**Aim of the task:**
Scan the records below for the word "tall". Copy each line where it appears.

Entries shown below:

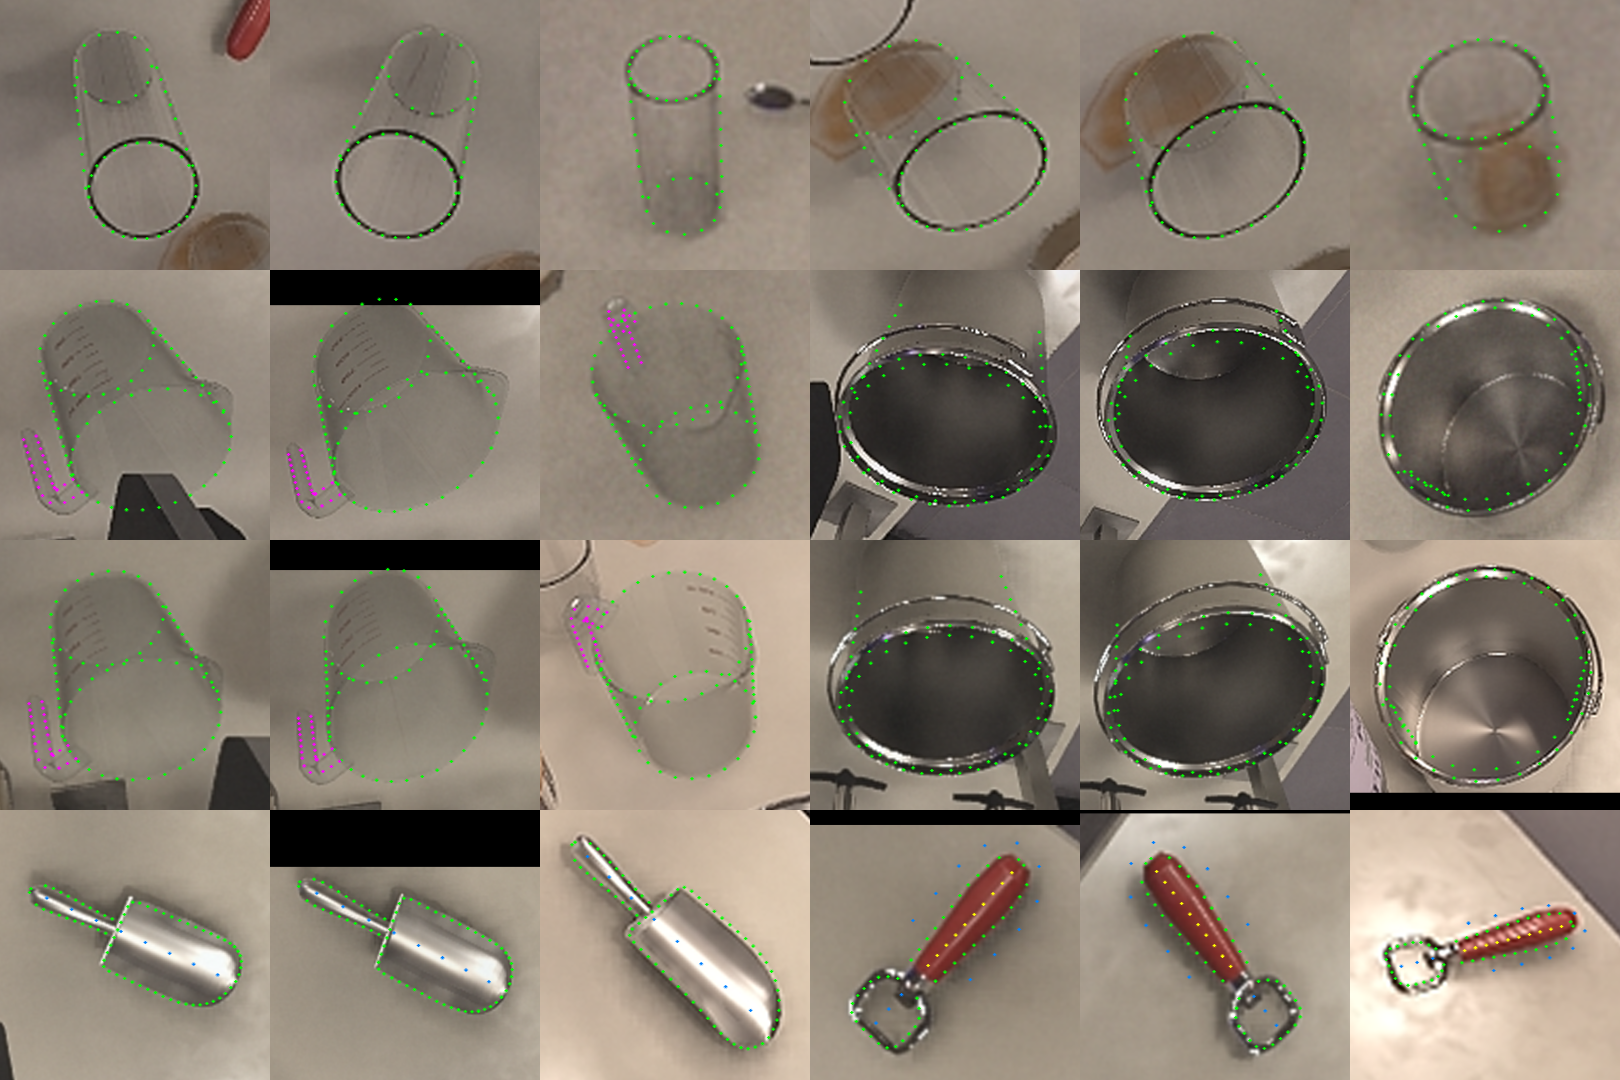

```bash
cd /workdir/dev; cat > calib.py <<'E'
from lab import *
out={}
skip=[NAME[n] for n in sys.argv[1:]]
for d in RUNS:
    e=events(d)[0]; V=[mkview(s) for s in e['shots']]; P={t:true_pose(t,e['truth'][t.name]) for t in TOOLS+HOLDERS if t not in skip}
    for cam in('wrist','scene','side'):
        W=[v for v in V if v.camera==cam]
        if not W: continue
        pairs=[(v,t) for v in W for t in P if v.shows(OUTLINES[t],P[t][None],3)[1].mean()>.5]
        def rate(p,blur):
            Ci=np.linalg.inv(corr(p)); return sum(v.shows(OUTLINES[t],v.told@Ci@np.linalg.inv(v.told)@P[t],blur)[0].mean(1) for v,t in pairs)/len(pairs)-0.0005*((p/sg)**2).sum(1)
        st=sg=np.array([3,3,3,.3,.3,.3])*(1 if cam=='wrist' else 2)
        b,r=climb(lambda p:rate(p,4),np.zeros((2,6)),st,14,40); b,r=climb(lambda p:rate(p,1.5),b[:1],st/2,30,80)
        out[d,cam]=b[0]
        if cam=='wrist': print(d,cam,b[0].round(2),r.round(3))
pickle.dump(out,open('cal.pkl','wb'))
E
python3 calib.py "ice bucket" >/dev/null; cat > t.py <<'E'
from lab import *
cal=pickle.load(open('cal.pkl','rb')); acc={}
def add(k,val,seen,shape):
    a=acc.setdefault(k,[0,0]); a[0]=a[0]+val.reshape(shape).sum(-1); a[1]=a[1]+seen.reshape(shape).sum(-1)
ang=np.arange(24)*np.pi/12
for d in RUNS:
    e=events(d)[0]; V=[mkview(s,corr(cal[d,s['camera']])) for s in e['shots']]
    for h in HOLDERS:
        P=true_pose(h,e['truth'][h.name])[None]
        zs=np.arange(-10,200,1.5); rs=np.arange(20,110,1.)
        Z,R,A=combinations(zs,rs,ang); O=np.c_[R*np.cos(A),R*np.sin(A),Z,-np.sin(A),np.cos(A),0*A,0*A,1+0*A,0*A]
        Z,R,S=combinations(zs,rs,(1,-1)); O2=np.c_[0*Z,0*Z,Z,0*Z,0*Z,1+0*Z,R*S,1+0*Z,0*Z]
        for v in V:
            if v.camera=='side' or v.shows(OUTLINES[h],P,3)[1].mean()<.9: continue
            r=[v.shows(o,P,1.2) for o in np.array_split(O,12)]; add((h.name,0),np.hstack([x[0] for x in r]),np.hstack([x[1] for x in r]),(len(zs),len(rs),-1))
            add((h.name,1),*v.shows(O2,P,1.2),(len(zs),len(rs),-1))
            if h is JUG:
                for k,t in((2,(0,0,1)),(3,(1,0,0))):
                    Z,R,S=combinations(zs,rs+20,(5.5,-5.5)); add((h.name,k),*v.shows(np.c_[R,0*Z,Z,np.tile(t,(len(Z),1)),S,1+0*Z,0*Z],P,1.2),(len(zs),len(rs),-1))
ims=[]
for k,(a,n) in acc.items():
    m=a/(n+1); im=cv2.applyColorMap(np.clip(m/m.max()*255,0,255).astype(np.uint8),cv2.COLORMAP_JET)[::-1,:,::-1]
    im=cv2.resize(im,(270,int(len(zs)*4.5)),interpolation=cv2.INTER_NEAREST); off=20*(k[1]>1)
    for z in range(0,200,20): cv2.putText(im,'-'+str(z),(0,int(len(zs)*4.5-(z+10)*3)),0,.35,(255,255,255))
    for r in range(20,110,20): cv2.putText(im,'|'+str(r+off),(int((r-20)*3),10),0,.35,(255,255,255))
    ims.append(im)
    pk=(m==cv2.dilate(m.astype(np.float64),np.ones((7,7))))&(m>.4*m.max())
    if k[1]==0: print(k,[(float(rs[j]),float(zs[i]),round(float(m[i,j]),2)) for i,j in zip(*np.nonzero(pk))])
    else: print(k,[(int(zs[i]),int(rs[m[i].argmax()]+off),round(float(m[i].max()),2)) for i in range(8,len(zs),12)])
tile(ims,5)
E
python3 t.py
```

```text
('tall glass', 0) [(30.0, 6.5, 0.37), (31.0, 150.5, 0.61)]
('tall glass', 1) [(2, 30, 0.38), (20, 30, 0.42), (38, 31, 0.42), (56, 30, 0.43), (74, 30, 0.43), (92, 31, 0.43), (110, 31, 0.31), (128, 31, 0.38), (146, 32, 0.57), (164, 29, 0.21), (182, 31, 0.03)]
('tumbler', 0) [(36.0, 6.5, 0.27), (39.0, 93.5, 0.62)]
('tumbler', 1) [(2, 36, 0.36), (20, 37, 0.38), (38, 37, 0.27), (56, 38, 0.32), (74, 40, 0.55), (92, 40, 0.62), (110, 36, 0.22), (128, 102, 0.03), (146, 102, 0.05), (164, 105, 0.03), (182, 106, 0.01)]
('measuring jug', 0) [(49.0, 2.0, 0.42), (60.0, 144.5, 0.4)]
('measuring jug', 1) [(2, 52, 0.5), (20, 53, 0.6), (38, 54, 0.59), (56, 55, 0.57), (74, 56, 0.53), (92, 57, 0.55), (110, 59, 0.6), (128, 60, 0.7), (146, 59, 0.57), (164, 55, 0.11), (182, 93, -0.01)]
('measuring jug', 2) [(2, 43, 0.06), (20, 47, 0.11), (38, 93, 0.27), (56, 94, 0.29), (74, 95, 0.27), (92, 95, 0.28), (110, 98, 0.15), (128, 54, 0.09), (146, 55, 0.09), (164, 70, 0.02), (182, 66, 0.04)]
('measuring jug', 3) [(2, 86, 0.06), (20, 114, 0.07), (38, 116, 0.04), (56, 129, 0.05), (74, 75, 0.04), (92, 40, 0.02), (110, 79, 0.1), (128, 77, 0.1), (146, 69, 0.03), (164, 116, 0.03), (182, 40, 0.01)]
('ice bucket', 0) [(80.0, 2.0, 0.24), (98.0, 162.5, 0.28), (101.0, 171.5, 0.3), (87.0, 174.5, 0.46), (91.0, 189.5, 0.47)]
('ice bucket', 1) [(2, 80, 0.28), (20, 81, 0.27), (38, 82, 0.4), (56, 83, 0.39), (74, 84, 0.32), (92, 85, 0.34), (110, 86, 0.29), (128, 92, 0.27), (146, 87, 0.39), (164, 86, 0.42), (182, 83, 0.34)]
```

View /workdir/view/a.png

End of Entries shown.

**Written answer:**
('tall glass', 0) [(30.0, 6.5, 0.37), (31.0, 150.5, 0.61)]
('tall glass', 1) [(2, 30, 0.38), (20, 30, 0.42), (38, 31, 0.42), (56, 30, 0.43), (74, 30, 0.43), (92, 31, 0.43), (110, 31, 0.31), (128, 31, 0.38), (146, 32, 0.57), (164, 29, 0.21), (182, 31, 0.03)]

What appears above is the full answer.